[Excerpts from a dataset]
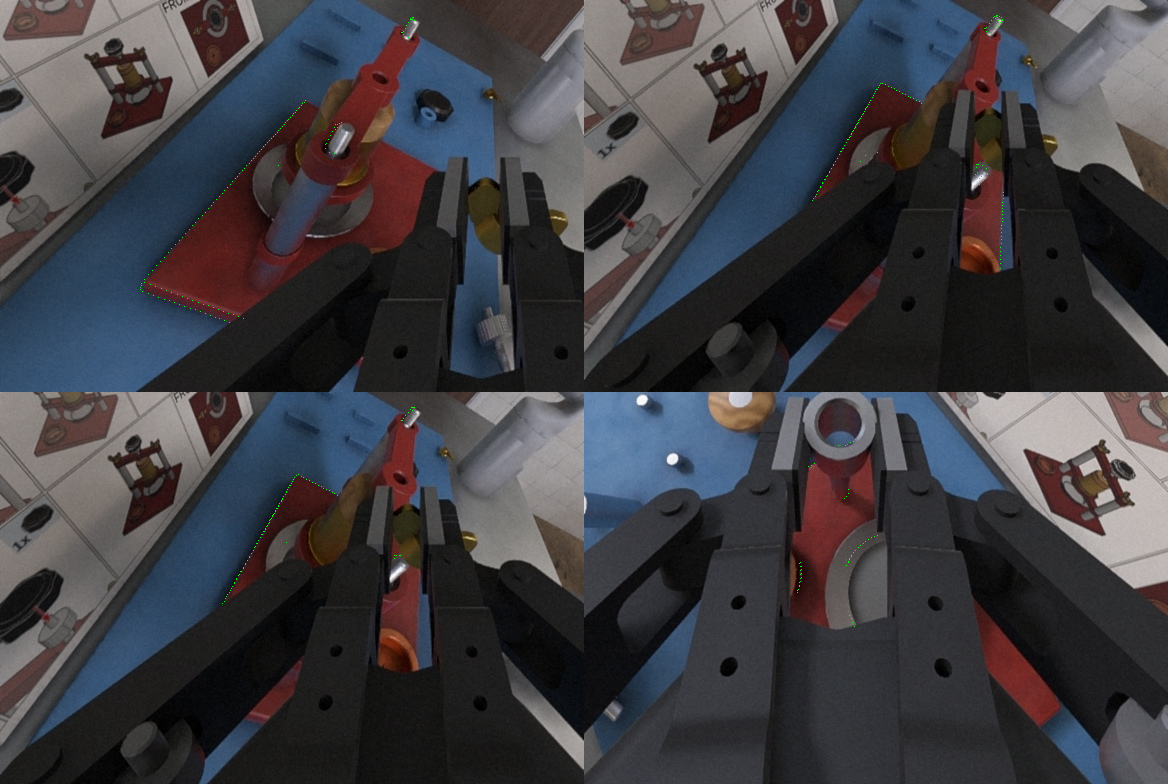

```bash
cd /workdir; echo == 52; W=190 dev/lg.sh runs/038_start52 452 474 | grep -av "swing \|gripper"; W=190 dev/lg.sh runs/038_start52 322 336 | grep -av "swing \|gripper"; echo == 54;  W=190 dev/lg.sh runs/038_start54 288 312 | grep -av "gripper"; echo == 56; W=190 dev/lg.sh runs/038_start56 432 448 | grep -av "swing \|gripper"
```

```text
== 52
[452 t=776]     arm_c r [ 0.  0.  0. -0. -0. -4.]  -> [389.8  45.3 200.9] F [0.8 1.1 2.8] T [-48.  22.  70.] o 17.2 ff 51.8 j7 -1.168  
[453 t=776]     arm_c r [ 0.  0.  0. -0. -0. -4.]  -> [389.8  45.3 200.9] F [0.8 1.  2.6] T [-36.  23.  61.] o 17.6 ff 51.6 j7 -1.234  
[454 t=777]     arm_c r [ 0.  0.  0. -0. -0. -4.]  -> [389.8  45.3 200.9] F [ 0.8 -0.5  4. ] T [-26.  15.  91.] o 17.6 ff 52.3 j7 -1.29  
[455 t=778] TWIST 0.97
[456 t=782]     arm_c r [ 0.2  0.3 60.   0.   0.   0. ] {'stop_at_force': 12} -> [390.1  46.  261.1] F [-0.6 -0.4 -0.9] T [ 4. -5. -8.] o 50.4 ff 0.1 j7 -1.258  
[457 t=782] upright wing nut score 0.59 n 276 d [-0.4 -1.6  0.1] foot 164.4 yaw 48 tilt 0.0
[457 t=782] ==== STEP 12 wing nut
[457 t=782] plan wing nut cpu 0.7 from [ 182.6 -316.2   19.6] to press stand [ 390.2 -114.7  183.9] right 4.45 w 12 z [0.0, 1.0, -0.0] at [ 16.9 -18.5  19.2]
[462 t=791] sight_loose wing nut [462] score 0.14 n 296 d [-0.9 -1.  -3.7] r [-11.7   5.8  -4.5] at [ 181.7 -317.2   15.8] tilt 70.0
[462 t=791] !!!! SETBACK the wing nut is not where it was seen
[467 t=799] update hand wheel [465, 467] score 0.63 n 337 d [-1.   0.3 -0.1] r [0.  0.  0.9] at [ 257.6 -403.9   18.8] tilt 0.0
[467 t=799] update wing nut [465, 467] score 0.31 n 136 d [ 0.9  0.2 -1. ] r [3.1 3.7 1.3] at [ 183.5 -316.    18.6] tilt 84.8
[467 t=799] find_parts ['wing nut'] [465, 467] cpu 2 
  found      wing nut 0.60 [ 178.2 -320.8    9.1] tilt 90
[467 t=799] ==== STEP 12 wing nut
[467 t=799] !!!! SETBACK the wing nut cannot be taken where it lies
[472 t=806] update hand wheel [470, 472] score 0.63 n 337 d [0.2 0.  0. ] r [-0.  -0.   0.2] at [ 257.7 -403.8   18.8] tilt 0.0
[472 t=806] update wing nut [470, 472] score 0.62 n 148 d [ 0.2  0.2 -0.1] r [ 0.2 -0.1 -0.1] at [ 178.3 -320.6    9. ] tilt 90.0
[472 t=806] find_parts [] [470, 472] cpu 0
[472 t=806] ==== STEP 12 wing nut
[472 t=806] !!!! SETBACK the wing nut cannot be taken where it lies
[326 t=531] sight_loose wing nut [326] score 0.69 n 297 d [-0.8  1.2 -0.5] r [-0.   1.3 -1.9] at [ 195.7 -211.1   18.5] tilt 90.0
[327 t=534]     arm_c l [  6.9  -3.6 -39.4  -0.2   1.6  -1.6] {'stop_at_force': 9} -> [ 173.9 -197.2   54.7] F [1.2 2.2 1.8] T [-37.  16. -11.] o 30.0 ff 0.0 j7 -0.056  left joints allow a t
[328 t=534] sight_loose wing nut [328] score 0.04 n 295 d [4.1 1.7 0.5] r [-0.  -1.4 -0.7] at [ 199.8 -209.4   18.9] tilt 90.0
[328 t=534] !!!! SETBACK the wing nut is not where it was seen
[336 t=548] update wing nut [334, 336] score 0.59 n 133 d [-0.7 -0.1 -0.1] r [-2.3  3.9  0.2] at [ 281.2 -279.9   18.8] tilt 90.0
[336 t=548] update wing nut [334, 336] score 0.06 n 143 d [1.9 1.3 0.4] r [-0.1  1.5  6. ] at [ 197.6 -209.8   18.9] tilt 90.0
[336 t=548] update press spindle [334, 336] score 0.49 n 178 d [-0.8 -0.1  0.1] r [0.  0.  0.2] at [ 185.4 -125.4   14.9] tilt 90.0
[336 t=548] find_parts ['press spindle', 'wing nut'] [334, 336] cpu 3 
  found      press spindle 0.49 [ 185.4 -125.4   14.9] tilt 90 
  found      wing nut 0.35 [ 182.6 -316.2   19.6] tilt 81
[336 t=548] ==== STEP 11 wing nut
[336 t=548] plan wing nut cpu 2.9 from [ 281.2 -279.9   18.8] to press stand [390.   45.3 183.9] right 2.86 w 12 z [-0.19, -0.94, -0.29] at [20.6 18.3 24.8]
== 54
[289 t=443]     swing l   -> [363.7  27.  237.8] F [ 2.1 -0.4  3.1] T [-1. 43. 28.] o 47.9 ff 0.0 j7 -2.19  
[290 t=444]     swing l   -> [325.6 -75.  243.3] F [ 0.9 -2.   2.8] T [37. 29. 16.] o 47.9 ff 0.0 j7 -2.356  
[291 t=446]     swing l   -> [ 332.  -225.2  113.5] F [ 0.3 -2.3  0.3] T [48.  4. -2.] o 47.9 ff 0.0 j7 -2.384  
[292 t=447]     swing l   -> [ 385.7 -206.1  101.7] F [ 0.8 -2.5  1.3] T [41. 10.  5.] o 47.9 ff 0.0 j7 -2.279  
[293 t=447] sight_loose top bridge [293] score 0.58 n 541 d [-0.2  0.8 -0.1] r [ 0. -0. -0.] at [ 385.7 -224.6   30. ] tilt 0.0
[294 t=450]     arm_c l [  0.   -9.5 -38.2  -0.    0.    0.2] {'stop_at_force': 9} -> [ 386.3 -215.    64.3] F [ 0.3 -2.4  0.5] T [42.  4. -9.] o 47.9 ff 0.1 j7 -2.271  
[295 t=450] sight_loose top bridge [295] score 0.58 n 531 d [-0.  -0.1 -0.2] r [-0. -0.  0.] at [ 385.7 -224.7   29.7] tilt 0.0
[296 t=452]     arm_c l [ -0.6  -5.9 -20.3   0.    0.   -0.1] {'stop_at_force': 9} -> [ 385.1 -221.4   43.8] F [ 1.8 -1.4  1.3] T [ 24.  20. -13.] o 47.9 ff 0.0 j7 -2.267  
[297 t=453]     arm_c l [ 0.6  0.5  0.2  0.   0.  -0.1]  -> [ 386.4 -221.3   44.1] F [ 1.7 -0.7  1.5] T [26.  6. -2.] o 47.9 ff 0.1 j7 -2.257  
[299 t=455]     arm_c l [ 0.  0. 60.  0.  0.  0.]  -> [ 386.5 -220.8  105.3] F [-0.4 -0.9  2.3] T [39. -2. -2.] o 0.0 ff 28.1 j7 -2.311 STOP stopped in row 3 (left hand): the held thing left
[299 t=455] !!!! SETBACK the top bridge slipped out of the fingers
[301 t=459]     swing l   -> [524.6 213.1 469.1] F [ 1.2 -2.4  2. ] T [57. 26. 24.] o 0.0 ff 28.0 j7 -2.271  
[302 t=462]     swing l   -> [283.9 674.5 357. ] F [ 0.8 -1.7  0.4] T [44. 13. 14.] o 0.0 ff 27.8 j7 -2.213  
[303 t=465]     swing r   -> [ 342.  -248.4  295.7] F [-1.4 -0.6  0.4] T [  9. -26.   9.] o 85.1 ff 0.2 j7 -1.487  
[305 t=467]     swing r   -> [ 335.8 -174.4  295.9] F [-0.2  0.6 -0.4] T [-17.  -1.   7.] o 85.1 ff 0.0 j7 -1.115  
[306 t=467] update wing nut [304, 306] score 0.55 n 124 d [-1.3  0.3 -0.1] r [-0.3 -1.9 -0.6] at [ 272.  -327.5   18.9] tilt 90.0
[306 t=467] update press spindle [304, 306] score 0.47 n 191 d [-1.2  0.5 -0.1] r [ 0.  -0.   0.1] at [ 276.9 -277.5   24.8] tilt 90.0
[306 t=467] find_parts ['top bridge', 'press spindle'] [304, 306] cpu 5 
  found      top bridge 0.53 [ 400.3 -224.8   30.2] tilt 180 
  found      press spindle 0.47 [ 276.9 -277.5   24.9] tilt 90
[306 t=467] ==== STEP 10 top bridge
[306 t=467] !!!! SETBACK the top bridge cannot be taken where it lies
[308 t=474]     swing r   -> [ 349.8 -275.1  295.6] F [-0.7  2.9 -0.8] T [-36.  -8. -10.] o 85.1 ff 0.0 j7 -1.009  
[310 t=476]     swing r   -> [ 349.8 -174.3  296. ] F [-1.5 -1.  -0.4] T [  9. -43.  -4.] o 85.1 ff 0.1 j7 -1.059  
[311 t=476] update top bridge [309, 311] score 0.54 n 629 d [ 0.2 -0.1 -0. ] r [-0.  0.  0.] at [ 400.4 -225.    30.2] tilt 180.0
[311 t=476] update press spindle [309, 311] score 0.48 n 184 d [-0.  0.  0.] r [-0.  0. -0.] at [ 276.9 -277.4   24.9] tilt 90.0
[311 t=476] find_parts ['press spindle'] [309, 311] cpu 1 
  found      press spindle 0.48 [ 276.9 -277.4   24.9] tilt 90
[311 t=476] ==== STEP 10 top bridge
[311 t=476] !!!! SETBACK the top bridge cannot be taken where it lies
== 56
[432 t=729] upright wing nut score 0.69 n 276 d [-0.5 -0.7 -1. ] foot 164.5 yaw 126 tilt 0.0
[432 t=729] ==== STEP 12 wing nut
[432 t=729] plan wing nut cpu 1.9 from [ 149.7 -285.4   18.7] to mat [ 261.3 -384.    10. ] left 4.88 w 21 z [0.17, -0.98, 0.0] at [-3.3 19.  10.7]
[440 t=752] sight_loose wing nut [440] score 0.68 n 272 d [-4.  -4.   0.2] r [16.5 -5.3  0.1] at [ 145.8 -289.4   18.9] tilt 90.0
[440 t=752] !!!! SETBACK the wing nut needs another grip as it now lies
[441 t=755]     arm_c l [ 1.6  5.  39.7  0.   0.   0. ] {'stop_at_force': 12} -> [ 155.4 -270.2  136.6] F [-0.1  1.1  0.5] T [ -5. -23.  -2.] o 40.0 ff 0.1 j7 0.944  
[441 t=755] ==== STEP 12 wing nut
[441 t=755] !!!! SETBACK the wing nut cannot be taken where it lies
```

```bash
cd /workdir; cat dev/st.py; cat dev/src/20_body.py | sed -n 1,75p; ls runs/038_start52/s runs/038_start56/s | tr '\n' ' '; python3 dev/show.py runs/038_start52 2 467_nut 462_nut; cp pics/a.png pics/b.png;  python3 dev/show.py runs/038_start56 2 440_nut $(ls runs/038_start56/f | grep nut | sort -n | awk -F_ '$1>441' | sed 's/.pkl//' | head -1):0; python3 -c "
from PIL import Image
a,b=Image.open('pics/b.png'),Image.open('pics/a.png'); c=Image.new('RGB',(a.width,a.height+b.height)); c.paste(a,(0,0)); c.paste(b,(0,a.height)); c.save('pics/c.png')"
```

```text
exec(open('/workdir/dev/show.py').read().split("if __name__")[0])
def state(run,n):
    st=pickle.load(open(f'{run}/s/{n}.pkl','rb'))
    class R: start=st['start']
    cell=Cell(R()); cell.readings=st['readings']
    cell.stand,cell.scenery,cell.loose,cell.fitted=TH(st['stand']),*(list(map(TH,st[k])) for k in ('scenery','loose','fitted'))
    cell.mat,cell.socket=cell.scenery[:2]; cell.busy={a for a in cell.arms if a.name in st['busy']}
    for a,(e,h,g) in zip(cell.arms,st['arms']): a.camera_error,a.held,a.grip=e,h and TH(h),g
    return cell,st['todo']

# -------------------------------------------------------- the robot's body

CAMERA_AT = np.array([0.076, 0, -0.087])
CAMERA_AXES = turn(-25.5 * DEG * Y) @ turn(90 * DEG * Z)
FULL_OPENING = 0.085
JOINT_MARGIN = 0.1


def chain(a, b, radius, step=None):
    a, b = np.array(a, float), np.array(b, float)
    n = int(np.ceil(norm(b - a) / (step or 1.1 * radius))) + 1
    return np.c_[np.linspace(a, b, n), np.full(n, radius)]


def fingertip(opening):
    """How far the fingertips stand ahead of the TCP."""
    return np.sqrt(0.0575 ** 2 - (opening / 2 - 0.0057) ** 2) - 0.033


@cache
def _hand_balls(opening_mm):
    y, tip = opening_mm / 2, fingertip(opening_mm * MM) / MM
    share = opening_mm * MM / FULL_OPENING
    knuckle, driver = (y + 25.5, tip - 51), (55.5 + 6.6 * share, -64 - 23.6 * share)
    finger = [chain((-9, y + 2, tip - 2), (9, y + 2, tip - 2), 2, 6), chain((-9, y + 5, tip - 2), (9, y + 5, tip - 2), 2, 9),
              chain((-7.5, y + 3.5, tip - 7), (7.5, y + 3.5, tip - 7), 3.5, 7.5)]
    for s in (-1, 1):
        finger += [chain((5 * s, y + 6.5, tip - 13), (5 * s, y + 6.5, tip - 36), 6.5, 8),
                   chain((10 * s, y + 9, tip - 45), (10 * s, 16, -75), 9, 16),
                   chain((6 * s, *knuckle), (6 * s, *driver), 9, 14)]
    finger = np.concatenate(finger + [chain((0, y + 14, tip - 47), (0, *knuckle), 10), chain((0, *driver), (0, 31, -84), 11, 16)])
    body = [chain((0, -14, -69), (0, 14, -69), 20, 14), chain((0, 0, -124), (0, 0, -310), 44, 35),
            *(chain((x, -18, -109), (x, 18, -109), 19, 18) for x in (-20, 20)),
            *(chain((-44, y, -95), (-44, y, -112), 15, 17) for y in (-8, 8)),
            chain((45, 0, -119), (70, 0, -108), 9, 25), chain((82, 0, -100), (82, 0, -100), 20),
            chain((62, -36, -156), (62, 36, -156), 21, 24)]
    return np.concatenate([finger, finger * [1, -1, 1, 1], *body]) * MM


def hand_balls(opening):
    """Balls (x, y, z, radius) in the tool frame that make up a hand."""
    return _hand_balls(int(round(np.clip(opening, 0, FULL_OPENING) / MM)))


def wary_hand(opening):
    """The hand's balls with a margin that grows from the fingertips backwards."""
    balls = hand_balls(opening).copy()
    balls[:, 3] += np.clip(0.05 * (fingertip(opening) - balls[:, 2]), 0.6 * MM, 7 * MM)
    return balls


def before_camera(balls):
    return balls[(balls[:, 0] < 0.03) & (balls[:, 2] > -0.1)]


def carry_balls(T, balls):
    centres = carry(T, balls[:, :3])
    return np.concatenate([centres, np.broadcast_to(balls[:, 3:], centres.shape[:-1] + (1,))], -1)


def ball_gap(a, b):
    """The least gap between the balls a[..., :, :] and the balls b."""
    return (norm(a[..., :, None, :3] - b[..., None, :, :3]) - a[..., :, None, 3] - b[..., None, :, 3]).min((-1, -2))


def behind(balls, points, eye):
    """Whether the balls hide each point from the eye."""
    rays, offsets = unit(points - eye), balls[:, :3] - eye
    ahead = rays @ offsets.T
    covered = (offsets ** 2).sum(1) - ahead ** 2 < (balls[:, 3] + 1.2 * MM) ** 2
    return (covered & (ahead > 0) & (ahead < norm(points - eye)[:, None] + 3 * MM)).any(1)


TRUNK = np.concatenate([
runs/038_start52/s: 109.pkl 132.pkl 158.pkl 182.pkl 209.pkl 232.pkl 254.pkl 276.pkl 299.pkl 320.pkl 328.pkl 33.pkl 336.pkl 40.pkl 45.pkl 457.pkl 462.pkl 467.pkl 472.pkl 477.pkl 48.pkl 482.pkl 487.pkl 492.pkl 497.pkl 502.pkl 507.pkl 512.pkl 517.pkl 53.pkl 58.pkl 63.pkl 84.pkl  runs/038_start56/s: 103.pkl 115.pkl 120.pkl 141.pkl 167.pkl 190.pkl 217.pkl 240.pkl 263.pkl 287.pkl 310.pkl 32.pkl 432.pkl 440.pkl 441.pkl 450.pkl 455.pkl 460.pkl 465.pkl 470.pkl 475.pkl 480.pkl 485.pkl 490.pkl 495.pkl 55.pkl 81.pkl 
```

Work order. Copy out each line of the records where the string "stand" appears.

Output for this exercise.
[457 t=782] plan wing nut cpu 0.7 from [ 182.6 -316.2   19.6] to press stand [ 390.2 -114.7  183.9] right 4.45 w 12 z [0.0, 1.0, -0.0] at [ 16.9 -18.5  19.2]
[336 t=548] plan wing nut cpu 2.9 from [ 281.2 -279.9   18.8] to press stand [390.   45.3 183.9] right 2.86 w 12 z [-0.19, -0.94, -0.29] at [20.6 18.3 24.8]
    cell.stand,cell.scenery,cell.loose,cell.fitted=TH(st['stand']),*(list(map(TH,st[k])) for k in ('scenery','loose','fitted'))
    """How far the fingertips stand ahead of the TCP."""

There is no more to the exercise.